A linha Saúde24 voltou a estar no foco das atenções nos últimos dias. Sendo a linha Saúde24 um instrumento de acesso ao Serviço Nacional de Saúde, não deixa de ser interessante a discussão que se gerou.

Para perceber as diferentes posições é útil recordar que a Ordem dos Médicos teve, desde que me lembro, uma posição contrária a um papel mais activo de enfermeiros no encaminhamento de doentes (e a linha saúde24 assenta no atendimento por enfermeiros que seguem um protocolo pré-estabelecido), o que também resulta na contestação da “triagem de manchester”, realizada por enfermeiros quando uma pessoa se dirige a uma urgência hospitalar.

Além disso, como a linha saúde24 é explorada num formato de parceria público-privado, as motivações ideológicas contra as PPP estão igualmente presentes nas posições de outros intervenientes do sector da saúde (incluindo os agentes políticos).

É vantajoso, contudo, olhar para a Linha Saúde24 como instrumento ao serviço do cidadão, num contexto em que a utilização do telemóvel é muito ampla e ainda crescente. E nessa perspectiva é adequado pensar na sua expansão (como aliás se está a fazer, atendendo ao que figura no site da Direção-geral de Saúde, ver aqui). O contacto telefónico, ou até um primeiro contacto apenas electrónico para um algoritmo de ajuda baseado em perguntas simples – que ainda não existe mas poderá ser uma possibilidade futura, é uma forma fácil de melhor ajudar quem se sente doente no primeiro passo – se basta auto-cuidados, se é necessário ir a uma unidade do SNS e qual. Para o cidadão as vantagens parecem ser claras, e o que é surpreendente é a pouca utilização pela população (apesar dos milhares de chamadas, quando se inquire as pessoas sobre o que fazem quando se sentem doentes, menos de 1% se lembra de referir a Linha Saúde24). Atualmente, a utilização da Linha Saúde24 tem até vantagens em termos de (não) pagamento de taxas moderadoras (ver aqui) e de atendimento mais rápido dentro do mesmo nível de prioridade clínica (ver aqui). O que parece faltar é informação pública recorrente para que a Linha Saúde24 seja lembrada como opção pelas pessoas quando se sentem doentes.

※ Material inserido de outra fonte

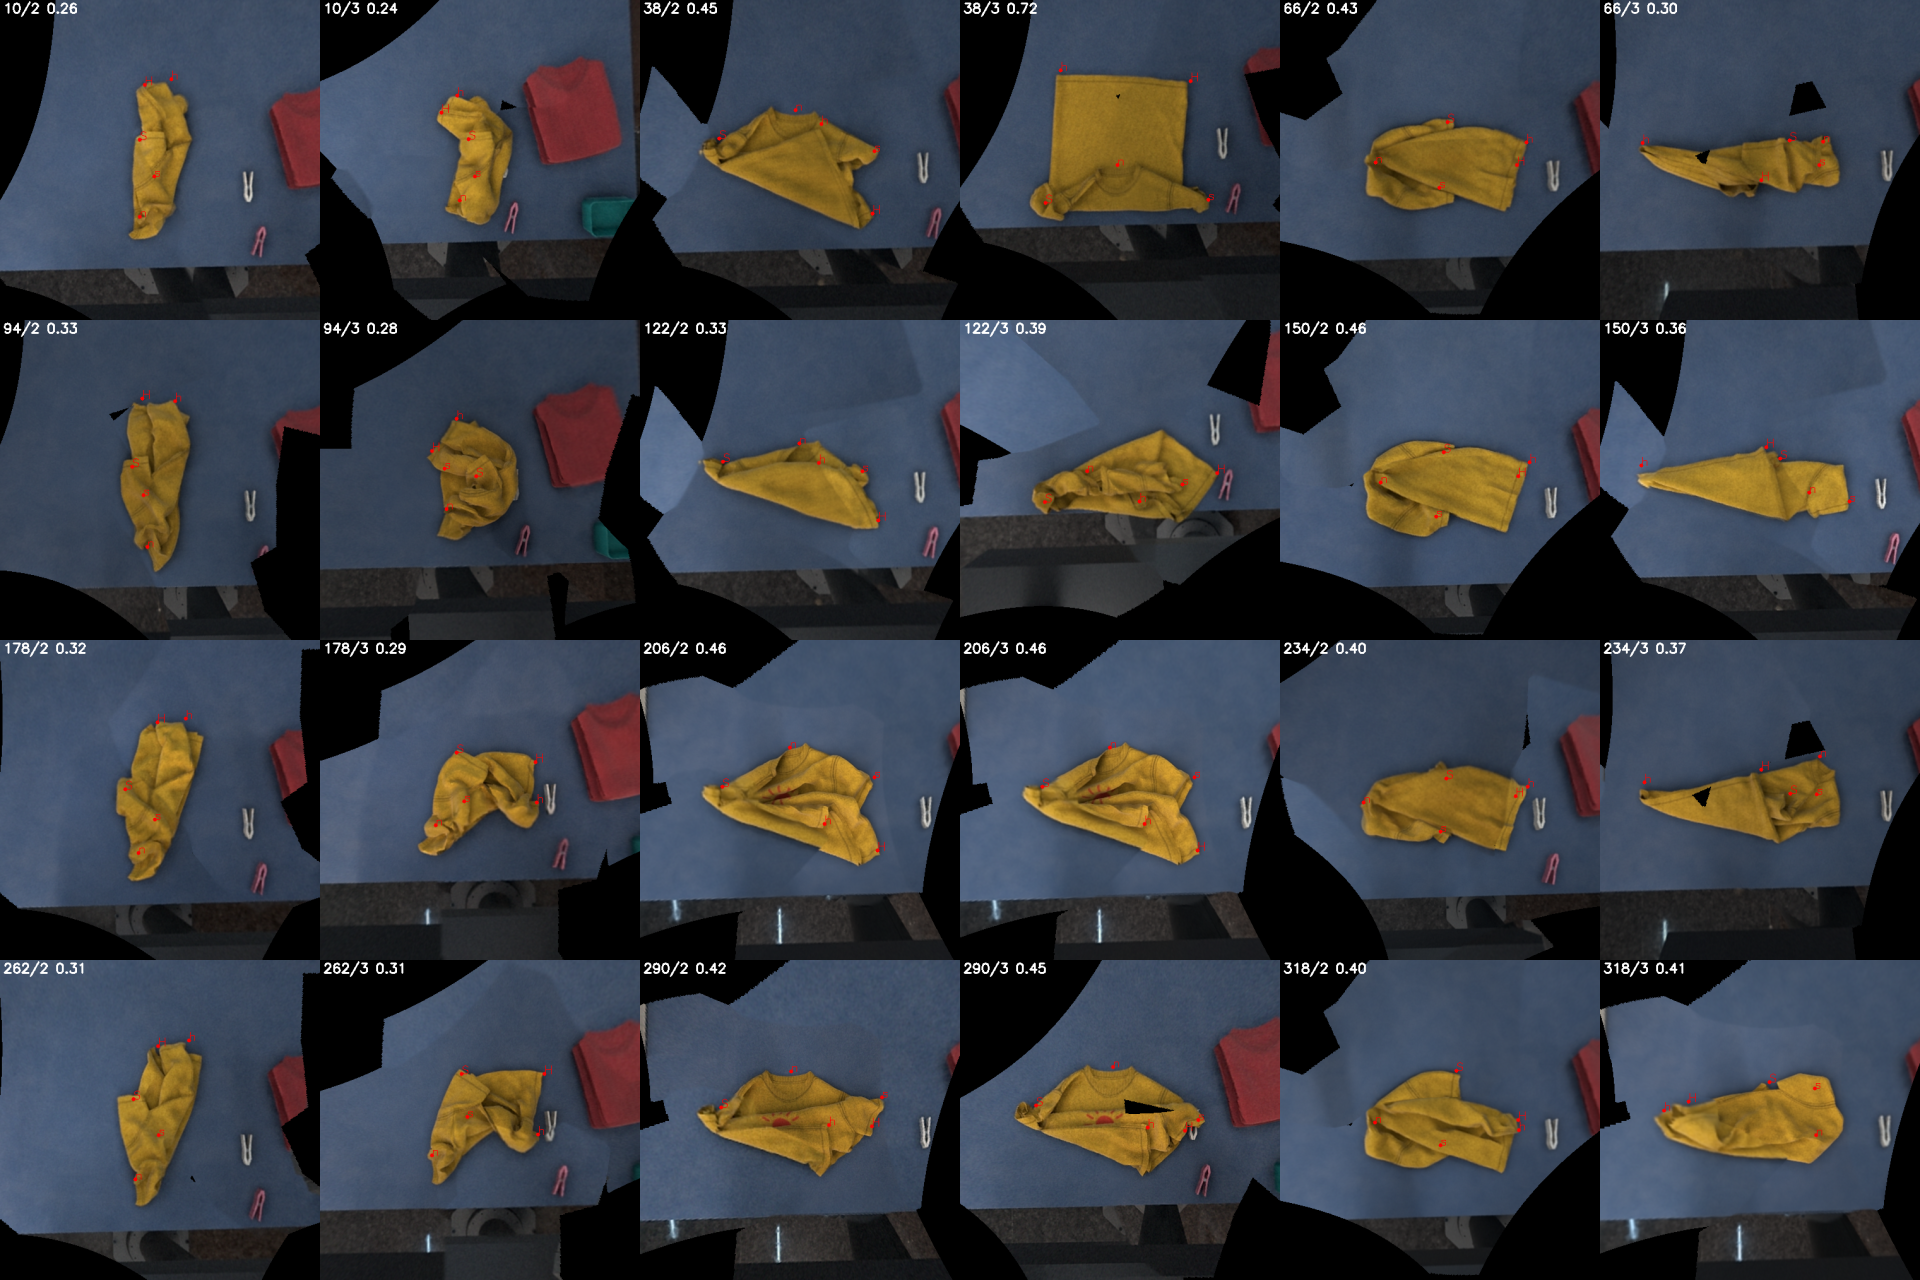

Uma questão legitima é se o mesmo papel não poderia ser feito pelos cuidados de saúde primários, evitando-se esta estrutura da Linha Saúde24. A resposta, a meu ver, é negativa por vários motivos: a) é importante que a informação prestada por telefone seja consistente e idêntica para todos que a procurem usar –  o custo de construir um algoritmo de atendimento em cada unidade de cuidados de saúde primários seria enorme, e o custo de coordenação entre todas as unidades também. Há aqui uma clara vantagem de centralização; b) é mais fácil uma unidade central ter uma visão geral de para onde encaminhar um atendimento telefónico do que cada unidade de cuidados de saúde primários decidir; c) o atendimento tem que ser dedicado, e não ser realizado no meio de outras tarefas (e extrapolando de uma experiência pessoal, telefonar para um centro de saúde pode resultar num “passeio aleatório” entre extensões e pessoas).

Nesta discussão entrou entretanto também a Assembleia da República, com uma recomendação da reativação da Linha Saúde24 Senior (ver aqui). De acordo com o site da DGS, essa reativação está prevista para o segundo semestre de 2017 (ver aqui). Sobre a Linha Saúde24 senior, a minha opinião foi expressa há cerca de um ano e está disponível aqui, com informação posterior da Direção-Geral de Saúde (via jornal Público, aqui).

Dada a vantagem, que é clara, de ter uma linha de atendimento do SNS, a questão seguinte é a de saber qual a forma de prestar esse serviço, e é aqui que se pode e deve discutir se é em formato PPP ou outro. Essa discussão fica para outra altura.

 

 

 

Autor: Pedro Pita Barros, professor na Nova SBE

Professor de Economia da Universidade Nova de Lisboa.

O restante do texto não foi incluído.